Coronavírus deixa milhares de profissionais da saúde fora de combate na Europa

Em toda a Europa Ocidental, os profissionais de saúde têm utilizado a linguagem da guerra para descrever a luta contra o cornavírus, com alguns hospitais à beira de um colapso. E são esses profissionais os soldados da linha de frente. Segundo o autoridades sanitárias espanholas, dos 40 mil casos de coronavírus confirmados na Espanha, cerca de 5.400 — aproximadamente 14% — são de profissionais da saúde. Nenhum outro país registrou tão alta procentagem entre os infectados.

O temor é que isso se espalhe por toda a Europa. Na Itália, França e Espanha, mais de 30 profissionais de saúde morreram de coronavírus e outros milhares tiveram que ficar isolados.

Em Brescia, epicentro do surto na Itália, entre 10 e 15% dos médicos e enfermeiras foram contaminados e tiveram que ser afastados, de acordo com um médico local. Na França, o sistema público de saúde registrou 490 infectados entre seus membros, uma pequena, mas crescente, parcela entre os cerca de 100 mil profissionais.

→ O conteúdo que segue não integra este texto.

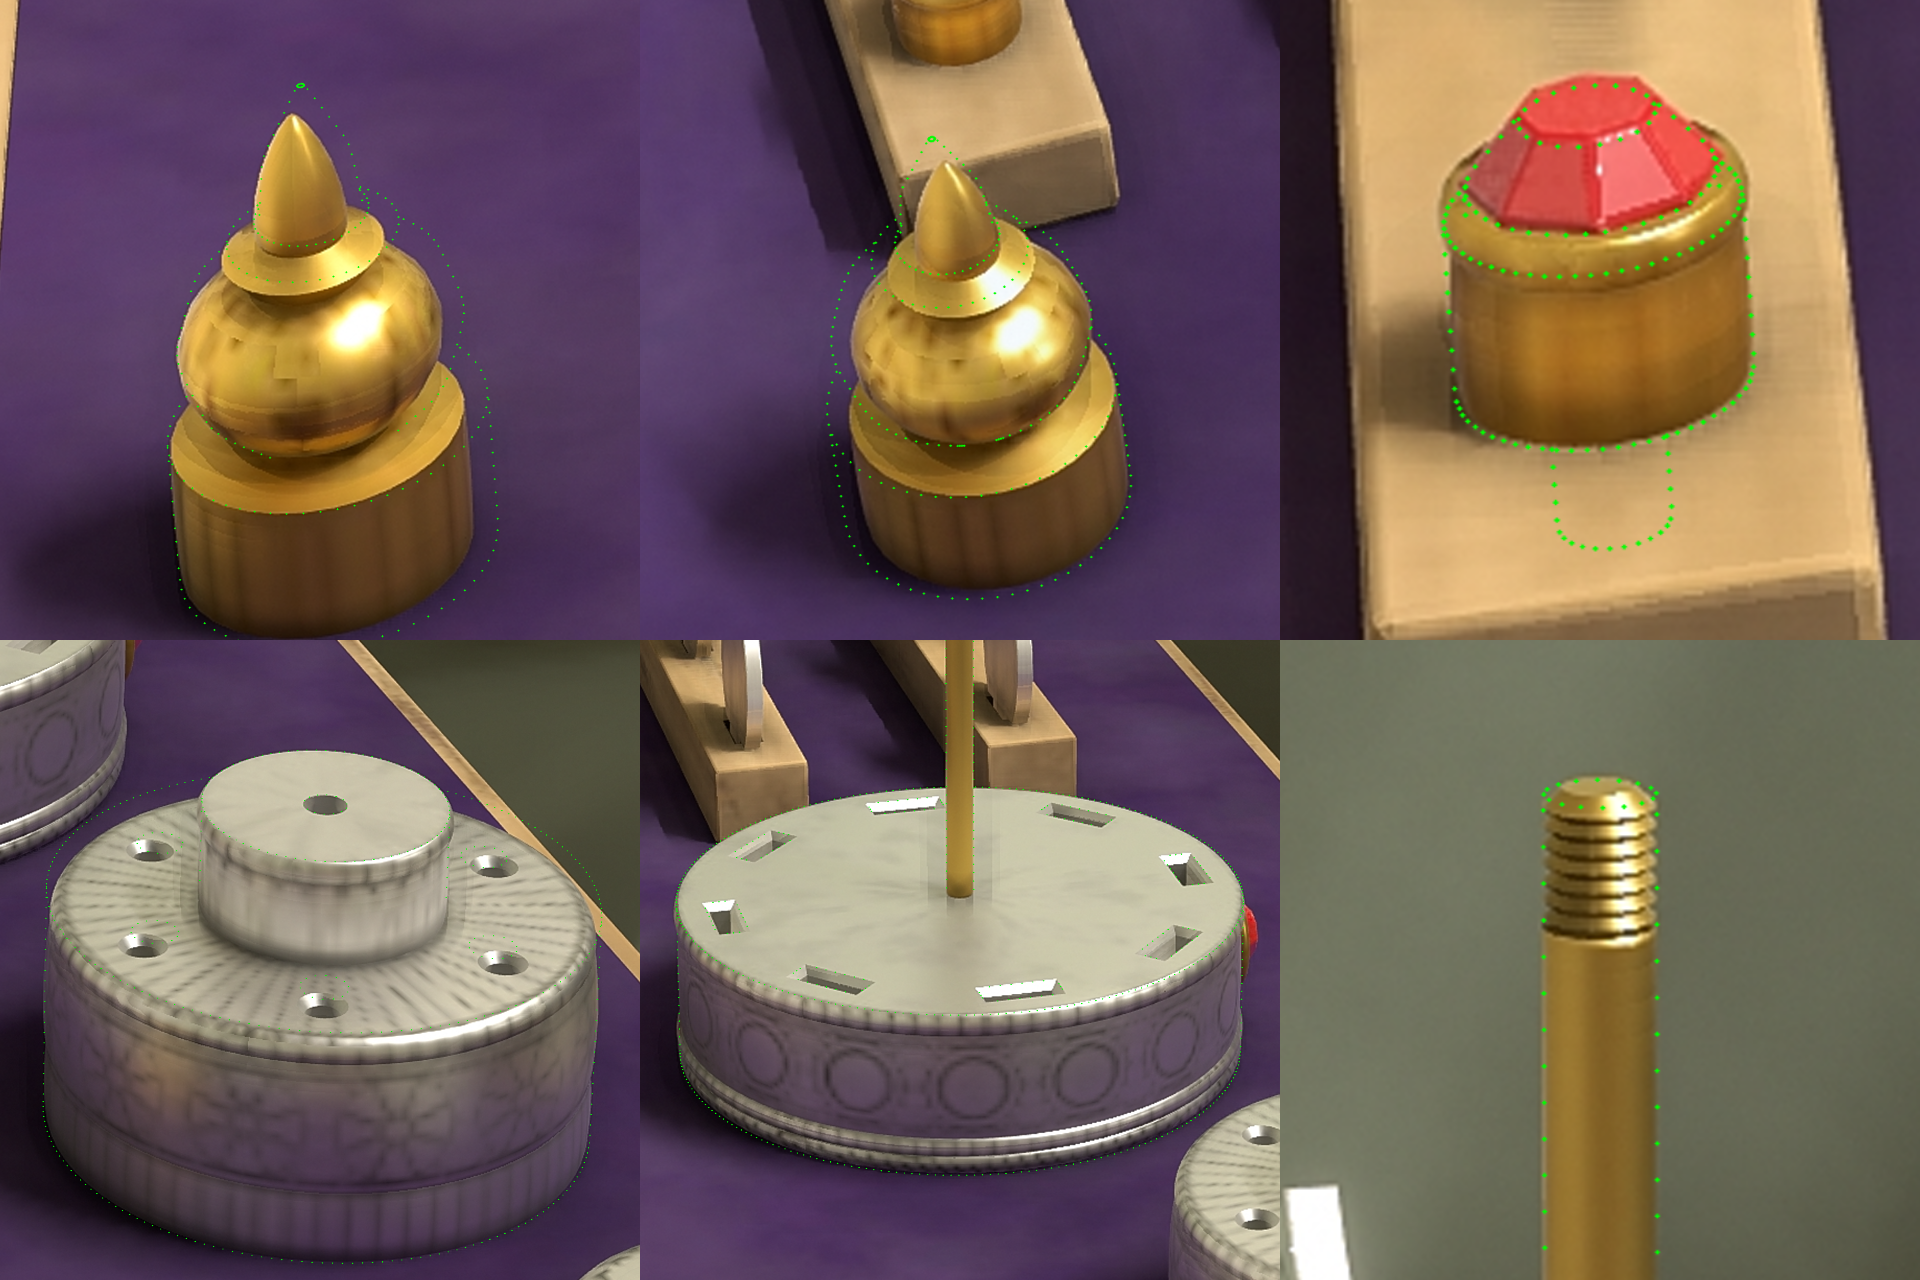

O mesmo está começando a acontecer no Reino Unido e nos Estados Unidos, onde a contaminação está caindo, mas ainda tem fôlego. De acordo com números internos registrados por uma soceidade que representa os médicos em Madri, no Hopistal La Paz, um dos maiores da capital espanhola, 426 empregados — 6% do total de profissionais da saúde — estão isolados em casa, após testarem positivo ou apresentarem sintomas do coronavírus. Já no pequeno Hospital Igualada, na Catalunha, um terço dos mil funcionários tiveram que ser afastados.”O vírus já se encontrava entre nós quando estávamos apenas testando aqueles que vinham de Wuhan e depois da Itália”, disse a médica Ángela Hernández Puente. “Alguns de nossos médicos, infelizmente, trabalharam sem a proteção adequada e se tornaram vetores.”

O número de casos, na Espanha, tem dobrado a cada quatro dias, e o país está rapidamente se aproximando de se tornar o epicentro dos contágios. Na terça-feira, os número de mortes lá alcançou os 2.700, ficando atrás apenas da Itália, na Europa. Em Madri, epicentro da Espanha, o número de mortes é tão alto que os corpos estão sendo levados para um ringue olímpico de patinação no gelo, que foi transformado em um necrotério de emergência.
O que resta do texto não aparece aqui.